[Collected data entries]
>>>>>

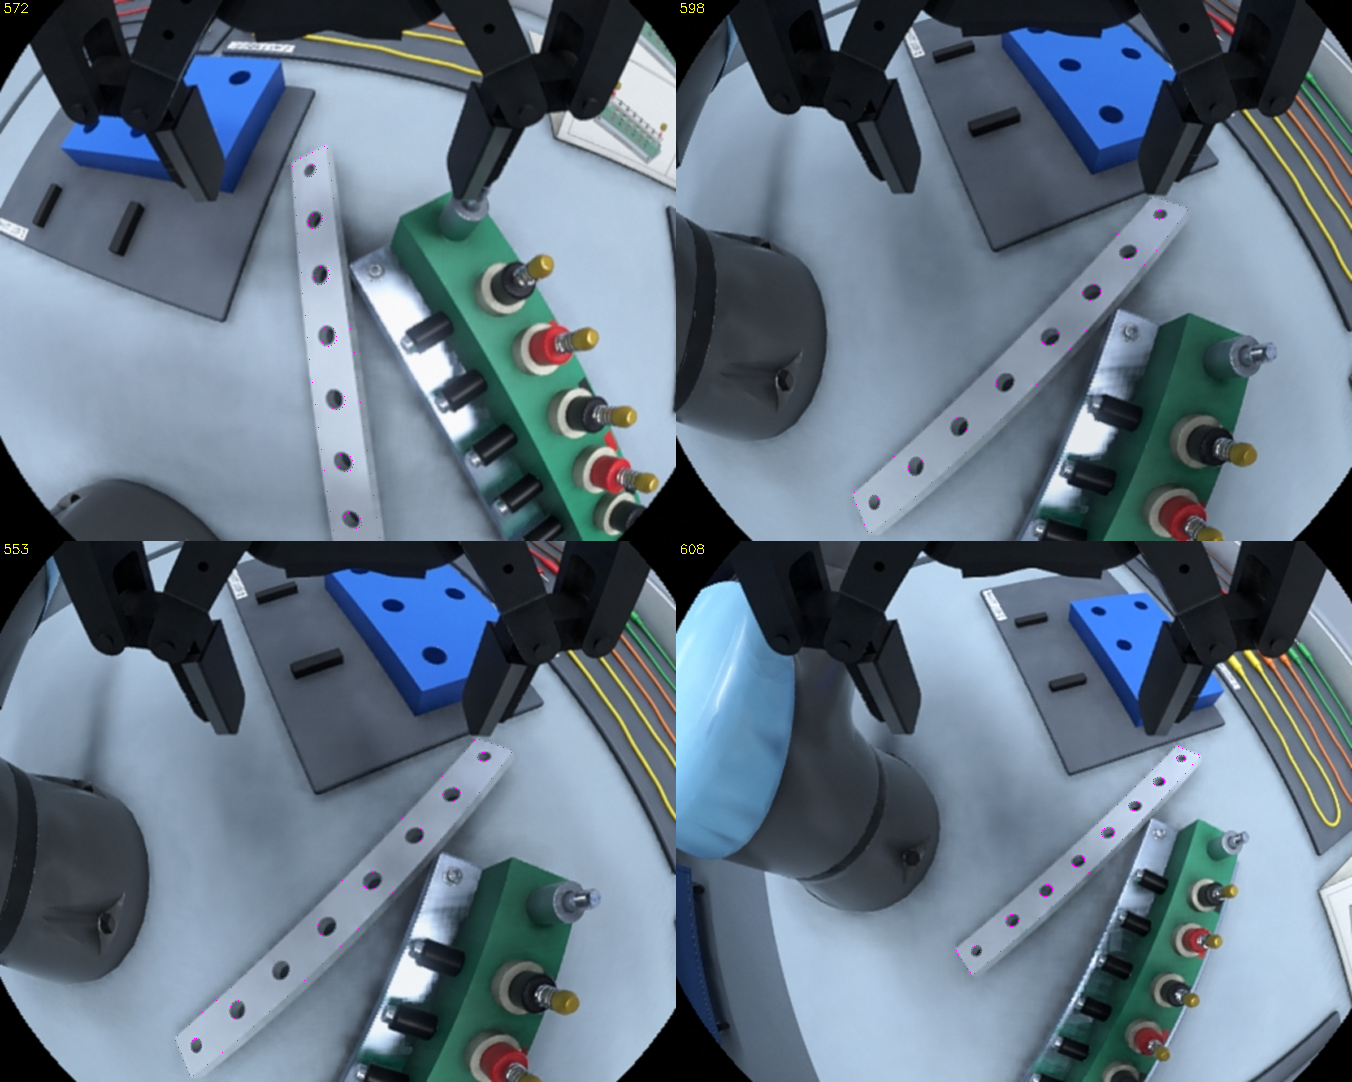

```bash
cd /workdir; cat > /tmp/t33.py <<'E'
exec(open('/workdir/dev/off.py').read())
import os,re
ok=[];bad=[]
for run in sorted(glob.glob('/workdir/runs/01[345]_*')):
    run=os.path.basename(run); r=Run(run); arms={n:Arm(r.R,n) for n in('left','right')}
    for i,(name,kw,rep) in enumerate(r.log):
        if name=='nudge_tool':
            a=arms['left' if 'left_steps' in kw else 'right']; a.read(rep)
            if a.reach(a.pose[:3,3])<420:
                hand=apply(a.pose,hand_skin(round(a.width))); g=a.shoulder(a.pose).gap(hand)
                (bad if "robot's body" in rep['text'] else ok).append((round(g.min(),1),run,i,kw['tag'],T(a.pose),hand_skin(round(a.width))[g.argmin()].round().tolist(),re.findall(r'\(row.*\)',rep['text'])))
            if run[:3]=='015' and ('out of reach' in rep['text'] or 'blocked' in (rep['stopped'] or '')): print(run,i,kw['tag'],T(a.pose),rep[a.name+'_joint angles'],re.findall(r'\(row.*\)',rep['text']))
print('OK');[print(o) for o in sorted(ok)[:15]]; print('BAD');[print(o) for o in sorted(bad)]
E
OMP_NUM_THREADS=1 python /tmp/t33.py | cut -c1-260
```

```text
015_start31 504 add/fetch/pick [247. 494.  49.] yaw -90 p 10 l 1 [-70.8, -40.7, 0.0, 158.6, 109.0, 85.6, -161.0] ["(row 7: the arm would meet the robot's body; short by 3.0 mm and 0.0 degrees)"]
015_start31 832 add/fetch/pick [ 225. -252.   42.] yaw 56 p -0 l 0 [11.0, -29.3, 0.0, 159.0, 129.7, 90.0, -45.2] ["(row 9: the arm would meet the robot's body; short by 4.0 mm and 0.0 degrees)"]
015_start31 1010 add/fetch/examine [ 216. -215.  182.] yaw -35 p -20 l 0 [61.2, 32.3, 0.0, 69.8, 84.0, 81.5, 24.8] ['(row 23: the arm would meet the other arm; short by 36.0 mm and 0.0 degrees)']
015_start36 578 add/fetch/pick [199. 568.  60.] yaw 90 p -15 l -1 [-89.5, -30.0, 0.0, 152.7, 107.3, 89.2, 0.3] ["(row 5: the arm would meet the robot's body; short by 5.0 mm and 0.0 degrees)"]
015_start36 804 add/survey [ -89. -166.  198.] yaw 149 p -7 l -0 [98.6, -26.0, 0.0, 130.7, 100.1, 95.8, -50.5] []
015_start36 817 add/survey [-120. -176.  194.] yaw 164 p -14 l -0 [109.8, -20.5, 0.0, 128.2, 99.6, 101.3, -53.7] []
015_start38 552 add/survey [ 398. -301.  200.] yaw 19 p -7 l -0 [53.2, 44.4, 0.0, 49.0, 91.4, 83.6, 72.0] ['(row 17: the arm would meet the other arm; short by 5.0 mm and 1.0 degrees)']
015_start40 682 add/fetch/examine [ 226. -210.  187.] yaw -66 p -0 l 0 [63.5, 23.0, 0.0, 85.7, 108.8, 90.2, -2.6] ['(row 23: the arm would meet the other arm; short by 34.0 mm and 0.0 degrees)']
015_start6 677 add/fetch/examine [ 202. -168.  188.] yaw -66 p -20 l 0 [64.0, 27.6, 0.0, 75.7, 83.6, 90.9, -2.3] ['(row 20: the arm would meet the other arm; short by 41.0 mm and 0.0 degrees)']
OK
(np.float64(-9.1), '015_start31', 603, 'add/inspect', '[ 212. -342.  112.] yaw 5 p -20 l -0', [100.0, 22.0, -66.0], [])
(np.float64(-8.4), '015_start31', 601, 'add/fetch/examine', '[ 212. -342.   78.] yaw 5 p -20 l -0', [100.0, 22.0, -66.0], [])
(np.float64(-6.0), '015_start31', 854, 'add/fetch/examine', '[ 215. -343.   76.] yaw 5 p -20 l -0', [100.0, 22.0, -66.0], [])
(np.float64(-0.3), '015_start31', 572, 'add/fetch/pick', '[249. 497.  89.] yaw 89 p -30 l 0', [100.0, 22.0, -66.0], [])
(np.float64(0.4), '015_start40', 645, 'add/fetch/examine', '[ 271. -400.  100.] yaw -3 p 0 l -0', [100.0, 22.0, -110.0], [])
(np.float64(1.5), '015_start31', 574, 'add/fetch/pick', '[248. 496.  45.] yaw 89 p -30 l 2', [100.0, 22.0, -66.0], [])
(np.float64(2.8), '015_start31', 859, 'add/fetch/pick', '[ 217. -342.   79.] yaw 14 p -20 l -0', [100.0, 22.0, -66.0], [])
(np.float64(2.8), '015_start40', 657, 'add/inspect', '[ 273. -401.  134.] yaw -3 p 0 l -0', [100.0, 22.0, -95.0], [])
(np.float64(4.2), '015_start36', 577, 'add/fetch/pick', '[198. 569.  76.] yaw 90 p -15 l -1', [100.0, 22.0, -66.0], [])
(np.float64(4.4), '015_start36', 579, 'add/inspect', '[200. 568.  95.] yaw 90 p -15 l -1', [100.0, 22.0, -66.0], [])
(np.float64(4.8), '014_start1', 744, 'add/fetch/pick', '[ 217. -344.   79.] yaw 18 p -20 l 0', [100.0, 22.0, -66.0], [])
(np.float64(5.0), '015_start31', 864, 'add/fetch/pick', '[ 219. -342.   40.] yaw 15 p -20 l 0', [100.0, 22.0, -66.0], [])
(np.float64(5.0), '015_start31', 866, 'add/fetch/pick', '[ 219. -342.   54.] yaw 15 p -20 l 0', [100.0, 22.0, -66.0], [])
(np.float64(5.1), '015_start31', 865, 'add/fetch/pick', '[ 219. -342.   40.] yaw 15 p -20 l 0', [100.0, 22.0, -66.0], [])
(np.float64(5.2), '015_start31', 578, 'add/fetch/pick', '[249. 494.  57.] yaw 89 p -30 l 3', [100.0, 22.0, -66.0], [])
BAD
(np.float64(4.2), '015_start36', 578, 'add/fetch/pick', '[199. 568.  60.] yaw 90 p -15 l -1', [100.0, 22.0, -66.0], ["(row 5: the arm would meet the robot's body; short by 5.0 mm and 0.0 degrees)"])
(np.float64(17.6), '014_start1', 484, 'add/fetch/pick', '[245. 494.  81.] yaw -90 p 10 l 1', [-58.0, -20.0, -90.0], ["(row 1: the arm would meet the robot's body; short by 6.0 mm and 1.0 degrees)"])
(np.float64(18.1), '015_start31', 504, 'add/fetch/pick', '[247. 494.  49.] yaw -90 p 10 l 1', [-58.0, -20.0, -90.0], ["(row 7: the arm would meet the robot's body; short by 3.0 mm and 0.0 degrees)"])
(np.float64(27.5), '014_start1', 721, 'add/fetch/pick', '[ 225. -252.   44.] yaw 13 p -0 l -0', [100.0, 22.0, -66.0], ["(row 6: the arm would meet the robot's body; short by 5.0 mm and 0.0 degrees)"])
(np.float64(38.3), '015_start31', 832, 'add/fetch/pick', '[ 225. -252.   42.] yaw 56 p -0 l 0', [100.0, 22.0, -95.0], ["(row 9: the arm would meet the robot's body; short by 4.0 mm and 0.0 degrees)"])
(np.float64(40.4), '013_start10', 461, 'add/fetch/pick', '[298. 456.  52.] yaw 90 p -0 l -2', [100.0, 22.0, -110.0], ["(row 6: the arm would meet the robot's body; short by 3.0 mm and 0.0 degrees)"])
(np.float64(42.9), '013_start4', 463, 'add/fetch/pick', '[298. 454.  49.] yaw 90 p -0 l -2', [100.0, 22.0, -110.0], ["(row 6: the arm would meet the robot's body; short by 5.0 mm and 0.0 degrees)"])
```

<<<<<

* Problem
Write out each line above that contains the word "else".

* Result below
            a=arms['left' if 'left_steps' in kw else 'right']; a.read(rep)
                (bad if "robot's body" in rep['text'] else ok).append((round(g.min(),1),run,i,kw['tag'],T(a.pose),hand_skin(round(a.width))[g.argmin()].round().tolist(),re.findall(r'\(row.*\)',rep['text'])))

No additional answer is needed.